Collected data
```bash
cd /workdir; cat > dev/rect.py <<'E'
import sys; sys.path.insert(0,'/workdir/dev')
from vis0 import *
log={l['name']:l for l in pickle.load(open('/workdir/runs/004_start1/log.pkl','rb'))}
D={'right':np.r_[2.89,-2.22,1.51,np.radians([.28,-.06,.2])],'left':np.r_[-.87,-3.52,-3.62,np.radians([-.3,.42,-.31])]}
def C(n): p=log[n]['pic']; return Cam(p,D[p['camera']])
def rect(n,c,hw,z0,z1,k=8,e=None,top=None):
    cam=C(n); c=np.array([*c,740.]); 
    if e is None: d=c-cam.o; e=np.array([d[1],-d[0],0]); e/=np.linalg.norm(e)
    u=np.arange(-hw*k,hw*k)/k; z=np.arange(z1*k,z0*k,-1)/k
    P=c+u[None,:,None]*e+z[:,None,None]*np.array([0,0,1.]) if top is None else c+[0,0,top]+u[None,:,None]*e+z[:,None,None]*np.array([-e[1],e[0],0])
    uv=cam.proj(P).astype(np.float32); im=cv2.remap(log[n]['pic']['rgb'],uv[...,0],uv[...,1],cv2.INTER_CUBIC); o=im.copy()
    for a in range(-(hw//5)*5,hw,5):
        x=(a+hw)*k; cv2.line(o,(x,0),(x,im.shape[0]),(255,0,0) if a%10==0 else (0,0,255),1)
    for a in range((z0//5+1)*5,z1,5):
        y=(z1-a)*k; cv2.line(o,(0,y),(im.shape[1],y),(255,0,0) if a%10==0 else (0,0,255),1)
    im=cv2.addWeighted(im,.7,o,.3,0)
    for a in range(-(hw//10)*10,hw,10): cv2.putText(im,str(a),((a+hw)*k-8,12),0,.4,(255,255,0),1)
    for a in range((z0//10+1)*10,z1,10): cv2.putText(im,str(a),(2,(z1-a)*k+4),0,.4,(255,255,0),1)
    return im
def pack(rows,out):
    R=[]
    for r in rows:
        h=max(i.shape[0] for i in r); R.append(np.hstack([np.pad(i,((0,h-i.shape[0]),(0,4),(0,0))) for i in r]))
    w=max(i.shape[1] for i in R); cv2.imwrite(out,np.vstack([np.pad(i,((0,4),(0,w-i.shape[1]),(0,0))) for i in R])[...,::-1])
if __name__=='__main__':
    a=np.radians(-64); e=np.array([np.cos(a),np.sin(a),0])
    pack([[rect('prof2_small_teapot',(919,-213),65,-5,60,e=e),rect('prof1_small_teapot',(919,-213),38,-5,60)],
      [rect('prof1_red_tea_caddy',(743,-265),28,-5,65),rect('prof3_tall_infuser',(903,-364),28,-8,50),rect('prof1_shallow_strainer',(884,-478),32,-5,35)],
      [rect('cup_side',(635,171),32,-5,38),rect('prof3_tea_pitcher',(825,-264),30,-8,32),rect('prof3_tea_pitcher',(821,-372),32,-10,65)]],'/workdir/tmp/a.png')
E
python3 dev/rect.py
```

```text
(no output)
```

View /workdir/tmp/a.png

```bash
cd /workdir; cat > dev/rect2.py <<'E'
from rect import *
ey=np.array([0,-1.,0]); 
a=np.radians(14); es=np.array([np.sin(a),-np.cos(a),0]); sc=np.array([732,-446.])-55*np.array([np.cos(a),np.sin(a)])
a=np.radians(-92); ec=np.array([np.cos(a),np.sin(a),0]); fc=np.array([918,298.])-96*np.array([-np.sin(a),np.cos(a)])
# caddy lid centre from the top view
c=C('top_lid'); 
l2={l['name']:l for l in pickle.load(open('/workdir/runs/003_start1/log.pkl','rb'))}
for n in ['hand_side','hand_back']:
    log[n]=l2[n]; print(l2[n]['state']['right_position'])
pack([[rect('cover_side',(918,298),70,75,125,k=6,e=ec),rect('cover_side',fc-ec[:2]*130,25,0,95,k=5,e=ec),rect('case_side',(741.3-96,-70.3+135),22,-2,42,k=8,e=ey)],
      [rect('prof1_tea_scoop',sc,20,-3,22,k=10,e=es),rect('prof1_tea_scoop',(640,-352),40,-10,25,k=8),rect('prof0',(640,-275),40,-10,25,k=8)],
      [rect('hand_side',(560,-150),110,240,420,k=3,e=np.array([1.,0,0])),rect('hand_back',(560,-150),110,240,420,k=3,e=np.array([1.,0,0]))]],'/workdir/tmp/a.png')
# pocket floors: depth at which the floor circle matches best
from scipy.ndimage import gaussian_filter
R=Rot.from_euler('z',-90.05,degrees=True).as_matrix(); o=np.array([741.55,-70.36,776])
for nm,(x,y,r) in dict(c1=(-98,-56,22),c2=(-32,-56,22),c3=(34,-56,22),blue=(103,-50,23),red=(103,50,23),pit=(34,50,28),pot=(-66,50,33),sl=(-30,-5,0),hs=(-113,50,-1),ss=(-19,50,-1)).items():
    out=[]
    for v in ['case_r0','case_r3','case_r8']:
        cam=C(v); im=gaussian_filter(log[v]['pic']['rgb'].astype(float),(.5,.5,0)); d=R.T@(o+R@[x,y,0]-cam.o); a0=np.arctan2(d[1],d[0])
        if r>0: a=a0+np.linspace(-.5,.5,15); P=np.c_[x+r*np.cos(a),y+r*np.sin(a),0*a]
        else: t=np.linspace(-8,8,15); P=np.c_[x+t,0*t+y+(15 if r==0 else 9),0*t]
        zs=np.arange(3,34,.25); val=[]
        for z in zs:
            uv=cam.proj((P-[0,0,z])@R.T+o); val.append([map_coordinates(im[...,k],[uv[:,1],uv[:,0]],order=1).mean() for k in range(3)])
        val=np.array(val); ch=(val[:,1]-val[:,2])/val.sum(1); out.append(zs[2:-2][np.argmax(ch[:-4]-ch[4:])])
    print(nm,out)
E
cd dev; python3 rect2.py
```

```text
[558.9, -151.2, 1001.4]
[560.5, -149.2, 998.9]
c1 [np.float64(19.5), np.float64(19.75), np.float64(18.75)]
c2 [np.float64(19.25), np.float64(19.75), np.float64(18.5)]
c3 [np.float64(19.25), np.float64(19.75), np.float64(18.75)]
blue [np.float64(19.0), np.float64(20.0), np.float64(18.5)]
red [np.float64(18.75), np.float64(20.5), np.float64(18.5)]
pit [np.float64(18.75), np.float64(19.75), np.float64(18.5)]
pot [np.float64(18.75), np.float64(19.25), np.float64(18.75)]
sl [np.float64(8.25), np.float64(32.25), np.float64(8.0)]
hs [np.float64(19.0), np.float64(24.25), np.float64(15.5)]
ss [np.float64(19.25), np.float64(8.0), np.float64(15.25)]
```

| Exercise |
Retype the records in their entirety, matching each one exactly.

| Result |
```bash
cd /workdir; cat > dev/rect.py <<'E'
import sys; sys.path.insert(0,'/workdir/dev')
from vis0 import *
log={l['name']:l for l in pickle.load(open('/workdir/runs/004_start1/log.pkl','rb'))}
D={'right':np.r_[2.89,-2.22,1.51,np.radians([.28,-.06,.2])],'left':np.r_[-.87,-3.52,-3.62,np.radians([-.3,.42,-.31])]}
def C(n): p=log[n]['pic']; return Cam(p,D[p['camera']])
def rect(n,c,hw,z0,z1,k=8,e=None,top=None):
    cam=C(n); c=np.array([*c,740.]); 
    if e is None: d=c-cam.o; e=np.array([d[1],-d[0],0]); e/=np.linalg.norm(e)
    u=np.arange(-hw*k,hw*k)/k; z=np.arange(z1*k,z0*k,-1)/k
    P=c+u[None,:,None]*e+z[:,None,None]*np.array([0,0,1.]) if top is None else c+[0,0,top]+u[None,:,None]*e+z[:,None,None]*np.array([-e[1],e[0],0])
    uv=cam.proj(P).astype(np.float32); im=cv2.remap(log[n]['pic']['rgb'],uv[...,0],uv[...,1],cv2.INTER_CUBIC); o=im.copy()
    for a in range(-(hw//5)*5,hw,5):
        x=(a+hw)*k; cv2.line(o,(x,0),(x,im.shape[0]),(255,0,0) if a%10==0 else (0,0,255),1)
    for a in range((z0//5+1)*5,z1,5):
        y=(z1-a)*k; cv2.line(o,(0,y),(im.shape[1],y),(255,0,0) if a%10==0 else (0,0,255),1)
    im=cv2.addWeighted(im,.7,o,.3,0)
    for a in range(-(hw//10)*10,hw,10): cv2.putText(im,str(a),((a+hw)*k-8,12),0,.4,(255,255,0),1)
    for a in range((z0//10+1)*10,z1,10): cv2.putText(im,str(a),(2,(z1-a)*k+4),0,.4,(255,255,0),1)
    return im
def pack(rows,out):
    R=[]
    for r in rows:
        h=max(i.shape[0] for i in r); R.append(np.hstack([np.pad(i,((0,h-i.shape[0]),(0,4),(0,0))) for i in r]))
    w=max(i.shape[1] for i in R); cv2.imwrite(out,np.vstack([np.pad(i,((0,4),(0,w-i.shape[1]),(0,0))) for i in R])[...,::-1])
if __name__=='__main__':
    a=np.radians(-64); e=np.array([np.cos(a),np.sin(a),0])
    pack([[rect('prof2_small_teapot',(919,-213),65,-5,60,e=e),rect('prof1_small_teapot',(919,-213),38,-5,60)],
      [rect('prof1_red_tea_caddy',(743,-265),28,-5,65),rect('prof3_tall_infuser',(903,-364),28,-8,50),rect('prof1_shallow_strainer',(884,-478),32,-5,35)],
      [rect('cup_side',(635,171),32,-5,38),rect('prof3_tea_pitcher',(825,-264),30,-8,32),rect('prof3_tea_pitcher',(821,-372),32,-10,65)]],'/workdir/tmp/a.png')
E
python3 dev/rect.py
```

```text
(no output)
```

View /workdir/tmp/a.png

```bash
cd /workdir; cat > dev/rect2.py <<'E'
from rect import *
ey=np.array([0,-1.,0]); 
a=np.radians(14); es=np.array([np.sin(a),-np.cos(a),0]); sc=np.array([732,-446.])-55*np.array([np.cos(a),np.sin(a)])
a=np.radians(-92); ec=np.array([np.cos(a),np.sin(a),0]); fc=np.array([918,298.])-96*np.array([-np.sin(a),np.cos(a)])
# caddy lid centre from the top view
c=C('top_lid'); 
l2={l['name']:l for l in pickle.load(open('/workdir/runs/003_start1/log.pkl','rb'))}
for n in ['hand_side','hand_back']:
    log[n]=l2[n]; print(l2[n]['state']['right_position'])
pack([[rect('cover_side',(918,298),70,75,125,k=6,e=ec),rect('cover_side',fc-ec[:2]*130,25,0,95,k=5,e=ec),rect('case_side',(741.3-96,-70.3+135),22,-2,42,k=8,e=ey)],
      [rect('prof1_tea_scoop',sc,20,-3,22,k=10,e=es),rect('prof1_tea_scoop',(640,-352),40,-10,25,k=8),rect('prof0',(640,-275),40,-10,25,k=8)],
      [rect('hand_side',(560,-150),110,240,420,k=3,e=np.array([1.,0,0])),rect('hand_back',(560,-150),110,240,420,k=3,e=np.array([1.,0,0]))]],'/workdir/tmp/a.png')
# pocket floors: depth at which the floor circle matches best
from scipy.ndimage import gaussian_filter
R=Rot.from_euler('z',-90.05,degrees=True).as_matrix(); o=np.array([741.55,-70.36,776])
for nm,(x,y,r) in dict(c1=(-98,-56,22),c2=(-32,-56,22),c3=(34,-56,22),blue=(103,-50,23),red=(103,50,23),pit=(34,50,28),pot=(-66,50,33),sl=(-30,-5,0),hs=(-113,50,-1),ss=(-19,50,-1)).items():
    out=[]
    for v in ['case_r0','case_r3','case_r8']:
        cam=C(v); im=gaussian_filter(log[v]['pic']['rgb'].astype(float),(.5,.5,0)); d=R.T@(o+R@[x,y,0]-cam.o); a0=np.arctan2(d[1],d[0])
        if r>0: a=a0+np.linspace(-.5,.5,15); P=np.c_[x+r*np.cos(a),y+r*np.sin(a),0*a]
        else: t=np.linspace(-8,8,15); P=np.c_[x+t,0*t+y+(15 if r==0 else 9),0*t]
        zs=np.arange(3,34,.25); val=[]
        for z in zs:
            uv=cam.proj((P-[0,0,z])@R.T+o); val.append([map_coordinates(im[...,k],[uv[:,1],uv[:,0]],order=1).mean() for k in range(3)])
        val=np.array(val); ch=(val[:,1]-val[:,2])/val.sum(1); out.append(zs[2:-2][np.argmax(ch[:-4]-ch[4:])])
    print(nm,out)
E
cd dev; python3 rect2.py
```

```text
[558.9, -151.2, 1001.4]
[560.5, -149.2, 998.9]
c1 [np.float64(19.5), np.float64(19.75), np.float64(18.75)]
c2 [np.float64(19.25), np.float64(19.75), np.float64(18.5)]
c3 [np.float64(19.25), np.float64(19.75), np.float64(18.75)]
blue [np.float64(19.0), np.float64(20.0), np.float64(18.5)]
red [np.float64(18.75), np.float64(20.5), np.float64(18.5)]
pit [np.float64(18.75), np.float64(19.75), np.float64(18.5)]
pot [np.float64(18.75), np.float64(19.25), np.float64(18.75)]
sl [np.float64(8.25), np.float64(32.25), np.float64(8.0)]
hs [np.float64(19.0), np.float64(24.25), np.float64(15.5)]
ss [np.float64(19.25), np.float64(8.0), np.float64(15.25)]
```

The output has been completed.